In a bombshell accusation, Todai Shimbun, the student-run paper of Tokyo University, alleges that a graduate admissions site embedded a keyword related to Tiananmen Square for over a year. The goal was apparently to prevent the page from loading in mainland Chinese and thus block Chinese students from attending, the paper alleges.
Todai Shimbun reports that the keyword appeared on the website for graduate admissions to its Computational Biology and Medical Sciences Program (メディカル情報生命専攻). The keyword used was 六四天安門 (roku-shi tenanmon), or “June 4th Tiananmen.” June 4th was the date of the student Tiananmen Square uprising in 1989.

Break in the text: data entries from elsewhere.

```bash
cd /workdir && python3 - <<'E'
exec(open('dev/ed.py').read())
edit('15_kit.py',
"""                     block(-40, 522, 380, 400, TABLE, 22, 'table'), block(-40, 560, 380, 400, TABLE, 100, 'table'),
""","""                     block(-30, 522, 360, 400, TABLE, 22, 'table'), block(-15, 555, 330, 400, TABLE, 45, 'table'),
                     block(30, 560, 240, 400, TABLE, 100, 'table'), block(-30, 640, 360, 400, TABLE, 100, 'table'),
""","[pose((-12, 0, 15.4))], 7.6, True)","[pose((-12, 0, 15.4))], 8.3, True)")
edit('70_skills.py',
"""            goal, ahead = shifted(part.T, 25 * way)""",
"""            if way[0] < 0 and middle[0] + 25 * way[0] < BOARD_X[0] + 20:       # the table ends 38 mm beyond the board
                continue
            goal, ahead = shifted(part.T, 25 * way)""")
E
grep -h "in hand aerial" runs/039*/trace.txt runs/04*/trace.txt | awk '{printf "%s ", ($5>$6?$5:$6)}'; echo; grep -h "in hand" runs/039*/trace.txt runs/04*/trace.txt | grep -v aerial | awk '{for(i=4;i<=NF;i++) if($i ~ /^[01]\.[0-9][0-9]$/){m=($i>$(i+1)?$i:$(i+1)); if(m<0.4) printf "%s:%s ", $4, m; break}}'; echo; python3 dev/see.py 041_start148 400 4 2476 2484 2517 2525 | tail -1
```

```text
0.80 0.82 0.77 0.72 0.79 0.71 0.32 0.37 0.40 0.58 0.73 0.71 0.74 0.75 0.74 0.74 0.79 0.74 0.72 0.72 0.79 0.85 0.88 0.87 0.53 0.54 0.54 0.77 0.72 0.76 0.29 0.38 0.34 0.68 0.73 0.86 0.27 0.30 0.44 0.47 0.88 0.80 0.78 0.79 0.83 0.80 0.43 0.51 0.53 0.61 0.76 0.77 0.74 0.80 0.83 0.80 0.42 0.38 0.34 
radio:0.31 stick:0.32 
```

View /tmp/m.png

The paper says the keyword can still be seen in the Internet Archive’s version of the page dating from between August 12, 2023 and September 29th, 2024. UJ confirmed the keyword’s existing using the Wayback Machine’s February 21st, 2024 version of the page:
The keyword is banned by China’s Great Firewall, which filters out any news critical of the ruling regime. That means there’s a strong possibility that the admissions page wouldn’t load for Chinese students looking to apply to the program for at least a portion of the 13 months between August 2023 and September 2024.
Tokyo U officially acknowledged the incident in the wake of the paper’s report. The University says it has since removed the keyword from its page. It also says it’s updated its source code check-in verification procedures to prevent anyone from entering the keyword into the University’s HTML code a second time.

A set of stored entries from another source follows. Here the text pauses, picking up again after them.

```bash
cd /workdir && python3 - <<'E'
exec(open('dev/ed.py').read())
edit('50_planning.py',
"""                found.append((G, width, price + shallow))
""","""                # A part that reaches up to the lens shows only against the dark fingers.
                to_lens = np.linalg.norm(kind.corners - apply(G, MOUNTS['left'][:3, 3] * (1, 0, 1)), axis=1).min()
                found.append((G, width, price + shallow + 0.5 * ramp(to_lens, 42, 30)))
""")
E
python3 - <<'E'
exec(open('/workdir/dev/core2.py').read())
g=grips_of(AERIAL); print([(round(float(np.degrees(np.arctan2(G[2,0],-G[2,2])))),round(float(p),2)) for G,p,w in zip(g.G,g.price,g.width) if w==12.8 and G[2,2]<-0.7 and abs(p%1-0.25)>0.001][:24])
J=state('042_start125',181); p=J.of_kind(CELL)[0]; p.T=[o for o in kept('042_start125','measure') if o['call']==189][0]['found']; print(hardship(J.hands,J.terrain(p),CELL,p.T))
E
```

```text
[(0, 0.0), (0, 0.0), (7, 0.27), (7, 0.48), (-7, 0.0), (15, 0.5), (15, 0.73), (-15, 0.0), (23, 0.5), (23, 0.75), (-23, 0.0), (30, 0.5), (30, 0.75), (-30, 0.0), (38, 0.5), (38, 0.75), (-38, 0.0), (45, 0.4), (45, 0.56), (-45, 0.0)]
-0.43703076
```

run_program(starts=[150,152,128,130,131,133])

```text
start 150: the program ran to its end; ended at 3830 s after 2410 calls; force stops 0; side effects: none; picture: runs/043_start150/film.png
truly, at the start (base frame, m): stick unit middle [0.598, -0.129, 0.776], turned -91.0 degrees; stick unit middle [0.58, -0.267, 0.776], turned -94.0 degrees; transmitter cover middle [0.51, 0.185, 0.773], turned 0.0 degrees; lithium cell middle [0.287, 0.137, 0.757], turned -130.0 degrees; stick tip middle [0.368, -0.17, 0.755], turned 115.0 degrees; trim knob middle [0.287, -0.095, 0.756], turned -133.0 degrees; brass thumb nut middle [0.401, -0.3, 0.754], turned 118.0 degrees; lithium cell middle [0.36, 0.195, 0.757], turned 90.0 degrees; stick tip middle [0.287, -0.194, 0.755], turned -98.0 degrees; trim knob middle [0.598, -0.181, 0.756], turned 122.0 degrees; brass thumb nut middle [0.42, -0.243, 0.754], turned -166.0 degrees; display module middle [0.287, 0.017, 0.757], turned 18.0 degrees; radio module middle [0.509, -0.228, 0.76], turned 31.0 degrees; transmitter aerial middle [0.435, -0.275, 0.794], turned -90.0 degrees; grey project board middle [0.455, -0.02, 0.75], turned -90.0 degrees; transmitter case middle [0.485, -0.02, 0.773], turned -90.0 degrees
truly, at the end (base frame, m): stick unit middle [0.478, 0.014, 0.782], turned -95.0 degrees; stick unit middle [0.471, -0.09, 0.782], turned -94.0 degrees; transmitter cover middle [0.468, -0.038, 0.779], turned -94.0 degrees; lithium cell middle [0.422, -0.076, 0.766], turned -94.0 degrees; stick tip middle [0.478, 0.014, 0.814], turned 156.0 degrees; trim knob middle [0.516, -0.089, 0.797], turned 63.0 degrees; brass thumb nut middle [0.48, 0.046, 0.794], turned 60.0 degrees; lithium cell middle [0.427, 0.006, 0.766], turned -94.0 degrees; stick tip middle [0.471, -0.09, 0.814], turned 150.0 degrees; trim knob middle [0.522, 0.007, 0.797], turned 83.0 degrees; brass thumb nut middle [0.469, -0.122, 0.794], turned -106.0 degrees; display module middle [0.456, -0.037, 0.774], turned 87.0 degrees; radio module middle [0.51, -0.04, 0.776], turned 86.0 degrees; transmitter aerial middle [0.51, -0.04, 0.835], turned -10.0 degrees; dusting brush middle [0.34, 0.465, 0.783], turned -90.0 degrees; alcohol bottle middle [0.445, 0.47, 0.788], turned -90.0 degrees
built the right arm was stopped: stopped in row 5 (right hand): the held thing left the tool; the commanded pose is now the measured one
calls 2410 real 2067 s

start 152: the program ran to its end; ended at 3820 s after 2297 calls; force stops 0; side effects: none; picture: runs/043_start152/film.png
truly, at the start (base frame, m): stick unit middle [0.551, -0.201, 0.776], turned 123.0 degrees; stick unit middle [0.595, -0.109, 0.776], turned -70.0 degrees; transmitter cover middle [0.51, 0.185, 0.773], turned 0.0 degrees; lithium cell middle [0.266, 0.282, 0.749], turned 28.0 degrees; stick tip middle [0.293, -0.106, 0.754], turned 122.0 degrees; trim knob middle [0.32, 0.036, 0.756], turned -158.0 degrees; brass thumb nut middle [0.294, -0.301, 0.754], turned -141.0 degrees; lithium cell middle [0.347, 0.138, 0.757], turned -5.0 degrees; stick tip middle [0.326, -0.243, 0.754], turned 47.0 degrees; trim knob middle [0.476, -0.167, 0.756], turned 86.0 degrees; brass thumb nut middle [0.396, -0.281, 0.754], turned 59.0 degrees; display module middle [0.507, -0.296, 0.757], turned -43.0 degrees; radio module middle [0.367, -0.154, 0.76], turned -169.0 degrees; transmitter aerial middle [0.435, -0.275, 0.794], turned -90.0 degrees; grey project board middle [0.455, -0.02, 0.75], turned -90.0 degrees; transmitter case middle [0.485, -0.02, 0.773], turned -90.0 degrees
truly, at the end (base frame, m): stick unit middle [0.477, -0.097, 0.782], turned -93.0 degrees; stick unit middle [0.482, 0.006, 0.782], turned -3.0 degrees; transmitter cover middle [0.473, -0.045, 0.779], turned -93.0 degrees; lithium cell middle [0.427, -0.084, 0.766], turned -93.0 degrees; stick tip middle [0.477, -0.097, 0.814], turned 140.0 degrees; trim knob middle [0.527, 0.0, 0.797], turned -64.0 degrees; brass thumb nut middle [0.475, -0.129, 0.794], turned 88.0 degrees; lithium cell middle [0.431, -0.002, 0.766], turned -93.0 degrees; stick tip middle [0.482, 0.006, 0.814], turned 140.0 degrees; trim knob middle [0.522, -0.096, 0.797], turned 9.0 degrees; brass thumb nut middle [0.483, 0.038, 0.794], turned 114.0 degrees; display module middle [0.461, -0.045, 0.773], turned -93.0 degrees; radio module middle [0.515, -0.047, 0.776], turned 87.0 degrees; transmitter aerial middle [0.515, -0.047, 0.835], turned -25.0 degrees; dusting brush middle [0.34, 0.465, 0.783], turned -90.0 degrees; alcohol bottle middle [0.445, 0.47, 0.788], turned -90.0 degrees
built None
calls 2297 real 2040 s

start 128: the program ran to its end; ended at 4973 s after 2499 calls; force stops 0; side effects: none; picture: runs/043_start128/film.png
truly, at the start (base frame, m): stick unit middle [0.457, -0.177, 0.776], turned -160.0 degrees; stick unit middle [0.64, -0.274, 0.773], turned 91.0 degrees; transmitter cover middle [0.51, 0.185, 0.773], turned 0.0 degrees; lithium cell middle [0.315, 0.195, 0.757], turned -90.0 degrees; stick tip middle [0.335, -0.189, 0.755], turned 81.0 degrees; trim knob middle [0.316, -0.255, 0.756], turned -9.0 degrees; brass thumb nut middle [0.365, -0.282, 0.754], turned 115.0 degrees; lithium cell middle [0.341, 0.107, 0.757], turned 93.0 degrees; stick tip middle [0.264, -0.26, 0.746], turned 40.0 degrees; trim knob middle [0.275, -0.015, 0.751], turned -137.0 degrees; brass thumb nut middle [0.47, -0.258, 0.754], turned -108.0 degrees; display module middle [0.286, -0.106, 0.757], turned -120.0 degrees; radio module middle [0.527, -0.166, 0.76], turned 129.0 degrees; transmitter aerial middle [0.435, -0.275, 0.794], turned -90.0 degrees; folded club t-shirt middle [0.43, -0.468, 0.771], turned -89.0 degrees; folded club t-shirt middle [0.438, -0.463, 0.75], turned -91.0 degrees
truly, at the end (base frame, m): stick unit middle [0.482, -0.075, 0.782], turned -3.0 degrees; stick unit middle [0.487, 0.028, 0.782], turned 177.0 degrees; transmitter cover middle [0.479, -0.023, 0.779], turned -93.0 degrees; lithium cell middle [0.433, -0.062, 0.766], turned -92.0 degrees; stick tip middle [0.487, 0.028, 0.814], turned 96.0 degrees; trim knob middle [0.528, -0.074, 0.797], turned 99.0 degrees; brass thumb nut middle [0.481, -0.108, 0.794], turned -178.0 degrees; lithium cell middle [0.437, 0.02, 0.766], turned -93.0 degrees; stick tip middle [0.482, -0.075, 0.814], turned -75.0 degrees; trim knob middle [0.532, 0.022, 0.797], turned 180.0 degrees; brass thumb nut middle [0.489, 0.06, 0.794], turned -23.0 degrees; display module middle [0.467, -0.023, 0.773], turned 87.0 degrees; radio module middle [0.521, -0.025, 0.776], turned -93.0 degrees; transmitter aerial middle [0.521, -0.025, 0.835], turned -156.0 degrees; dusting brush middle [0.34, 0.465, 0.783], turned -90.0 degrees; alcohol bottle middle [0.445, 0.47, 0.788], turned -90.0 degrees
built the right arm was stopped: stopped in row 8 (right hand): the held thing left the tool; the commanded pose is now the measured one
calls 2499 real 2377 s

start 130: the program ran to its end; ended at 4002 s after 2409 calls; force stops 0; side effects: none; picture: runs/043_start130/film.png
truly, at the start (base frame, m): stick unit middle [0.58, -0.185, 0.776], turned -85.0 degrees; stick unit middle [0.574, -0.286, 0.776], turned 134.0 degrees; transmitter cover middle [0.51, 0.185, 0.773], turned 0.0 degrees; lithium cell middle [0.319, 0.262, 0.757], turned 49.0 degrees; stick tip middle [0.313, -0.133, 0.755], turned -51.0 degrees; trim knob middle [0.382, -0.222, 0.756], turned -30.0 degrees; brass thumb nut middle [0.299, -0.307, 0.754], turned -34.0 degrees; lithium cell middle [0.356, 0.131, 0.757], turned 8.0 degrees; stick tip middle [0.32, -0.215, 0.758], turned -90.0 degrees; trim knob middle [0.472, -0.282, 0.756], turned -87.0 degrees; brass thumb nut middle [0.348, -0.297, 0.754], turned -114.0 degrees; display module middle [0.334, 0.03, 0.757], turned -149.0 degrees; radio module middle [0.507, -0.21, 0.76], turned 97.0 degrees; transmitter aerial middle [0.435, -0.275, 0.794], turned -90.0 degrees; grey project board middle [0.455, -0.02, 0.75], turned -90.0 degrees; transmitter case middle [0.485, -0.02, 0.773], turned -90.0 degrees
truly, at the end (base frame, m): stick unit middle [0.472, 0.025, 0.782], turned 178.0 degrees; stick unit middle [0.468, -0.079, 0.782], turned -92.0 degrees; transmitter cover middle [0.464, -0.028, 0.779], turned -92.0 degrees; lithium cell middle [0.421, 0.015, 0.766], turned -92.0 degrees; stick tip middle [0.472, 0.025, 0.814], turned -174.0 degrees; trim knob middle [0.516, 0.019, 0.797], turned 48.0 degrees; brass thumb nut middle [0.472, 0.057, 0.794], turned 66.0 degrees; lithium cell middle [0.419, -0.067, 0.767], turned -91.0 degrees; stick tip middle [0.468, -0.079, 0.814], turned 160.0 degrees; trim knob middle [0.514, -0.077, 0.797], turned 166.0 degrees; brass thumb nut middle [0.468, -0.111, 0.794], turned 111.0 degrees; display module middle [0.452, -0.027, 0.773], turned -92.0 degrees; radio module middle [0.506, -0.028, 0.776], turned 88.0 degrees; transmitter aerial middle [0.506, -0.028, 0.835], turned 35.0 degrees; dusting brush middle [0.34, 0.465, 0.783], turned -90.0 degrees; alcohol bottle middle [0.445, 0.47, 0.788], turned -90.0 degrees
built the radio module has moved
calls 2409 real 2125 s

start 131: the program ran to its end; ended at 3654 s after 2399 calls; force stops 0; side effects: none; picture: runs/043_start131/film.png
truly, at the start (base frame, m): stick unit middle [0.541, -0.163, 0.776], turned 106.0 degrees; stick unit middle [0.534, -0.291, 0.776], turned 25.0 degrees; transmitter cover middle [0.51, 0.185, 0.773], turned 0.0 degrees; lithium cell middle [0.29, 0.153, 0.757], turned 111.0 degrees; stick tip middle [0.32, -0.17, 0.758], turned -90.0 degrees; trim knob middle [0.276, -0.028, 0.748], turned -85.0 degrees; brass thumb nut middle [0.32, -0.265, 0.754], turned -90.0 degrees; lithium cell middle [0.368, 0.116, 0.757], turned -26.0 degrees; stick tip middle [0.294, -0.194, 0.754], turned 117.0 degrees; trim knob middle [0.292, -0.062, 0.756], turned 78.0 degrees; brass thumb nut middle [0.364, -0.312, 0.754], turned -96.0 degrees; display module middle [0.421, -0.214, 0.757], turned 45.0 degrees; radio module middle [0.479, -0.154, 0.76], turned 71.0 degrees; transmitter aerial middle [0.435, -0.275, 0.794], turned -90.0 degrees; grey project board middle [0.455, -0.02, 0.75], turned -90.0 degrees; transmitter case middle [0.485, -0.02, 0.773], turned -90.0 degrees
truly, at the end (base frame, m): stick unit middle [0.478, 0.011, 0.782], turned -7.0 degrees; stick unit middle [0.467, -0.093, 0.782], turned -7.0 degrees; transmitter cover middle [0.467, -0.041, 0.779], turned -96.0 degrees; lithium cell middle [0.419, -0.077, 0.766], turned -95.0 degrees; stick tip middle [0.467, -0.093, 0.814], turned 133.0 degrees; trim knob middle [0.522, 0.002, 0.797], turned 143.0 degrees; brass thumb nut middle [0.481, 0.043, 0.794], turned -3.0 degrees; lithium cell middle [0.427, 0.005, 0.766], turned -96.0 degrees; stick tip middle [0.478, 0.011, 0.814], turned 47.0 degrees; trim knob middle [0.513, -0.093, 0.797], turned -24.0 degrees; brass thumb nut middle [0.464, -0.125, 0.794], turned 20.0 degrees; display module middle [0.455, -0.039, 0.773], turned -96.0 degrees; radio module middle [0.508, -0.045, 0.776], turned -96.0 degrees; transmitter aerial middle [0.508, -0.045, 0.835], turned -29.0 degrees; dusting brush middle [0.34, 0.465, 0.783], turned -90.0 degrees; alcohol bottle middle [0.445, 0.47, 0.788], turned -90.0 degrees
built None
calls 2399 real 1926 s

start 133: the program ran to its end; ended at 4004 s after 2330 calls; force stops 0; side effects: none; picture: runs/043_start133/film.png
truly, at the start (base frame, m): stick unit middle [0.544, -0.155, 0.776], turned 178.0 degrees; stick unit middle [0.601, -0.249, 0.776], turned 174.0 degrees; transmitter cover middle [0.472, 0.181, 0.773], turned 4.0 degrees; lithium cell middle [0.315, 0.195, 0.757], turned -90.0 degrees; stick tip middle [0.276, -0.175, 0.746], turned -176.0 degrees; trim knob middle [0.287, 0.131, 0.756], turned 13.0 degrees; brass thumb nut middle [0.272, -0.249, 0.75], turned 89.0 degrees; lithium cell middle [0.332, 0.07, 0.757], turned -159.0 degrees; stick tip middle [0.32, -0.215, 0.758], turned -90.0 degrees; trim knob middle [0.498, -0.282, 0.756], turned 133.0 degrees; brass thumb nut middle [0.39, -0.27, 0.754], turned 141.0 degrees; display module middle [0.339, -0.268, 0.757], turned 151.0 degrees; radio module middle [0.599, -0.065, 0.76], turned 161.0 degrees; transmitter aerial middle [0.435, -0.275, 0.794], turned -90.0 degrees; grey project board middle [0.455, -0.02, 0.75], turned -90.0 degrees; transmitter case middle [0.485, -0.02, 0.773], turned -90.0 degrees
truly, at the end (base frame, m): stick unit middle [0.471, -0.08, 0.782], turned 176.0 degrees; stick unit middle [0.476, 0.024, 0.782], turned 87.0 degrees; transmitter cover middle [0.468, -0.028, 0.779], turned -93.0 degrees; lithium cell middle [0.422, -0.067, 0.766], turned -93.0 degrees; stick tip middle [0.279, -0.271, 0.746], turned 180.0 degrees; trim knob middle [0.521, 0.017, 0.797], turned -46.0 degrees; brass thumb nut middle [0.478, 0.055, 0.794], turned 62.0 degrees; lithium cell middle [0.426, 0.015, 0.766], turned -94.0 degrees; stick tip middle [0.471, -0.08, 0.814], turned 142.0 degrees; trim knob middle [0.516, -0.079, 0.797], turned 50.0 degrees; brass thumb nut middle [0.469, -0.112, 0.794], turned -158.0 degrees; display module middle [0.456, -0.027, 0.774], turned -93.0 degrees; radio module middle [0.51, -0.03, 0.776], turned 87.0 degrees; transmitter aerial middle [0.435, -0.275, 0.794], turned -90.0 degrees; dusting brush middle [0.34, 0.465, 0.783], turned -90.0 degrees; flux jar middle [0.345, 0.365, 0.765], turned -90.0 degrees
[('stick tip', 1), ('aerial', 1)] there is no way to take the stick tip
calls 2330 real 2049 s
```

This isn’t the first controversy involving Japan-China relations at the University. In 2019, associate professor Osawa Shohei, who ran a company called Daisy, wrote extensively on Twitter about how he refuses to hire Chinese people, saying they exhibit “poor performance.” His department issued a rare rebuke, and the university dismissed him the next year.
Discrimination against Korean and Chinese nationals in Japan is, sadly, not an isolated phenomenon. A restaurant in Shin-Okubo drew criticism this year for putting up a sign saying it would refuse service to Korean and Chinese people. Korean and Chinese residents in Japan also face the brunt of housing discrimination.
Why this page doesn't look like crap
You may notice a few things about this page. First, it’s mostly content – not ads. Second, this article was written by a human, not a plagiaristic Turing machine.
Unseen Japan is a collective of independent authors. We work hard to keep our content free of intrusive ads and AI slop.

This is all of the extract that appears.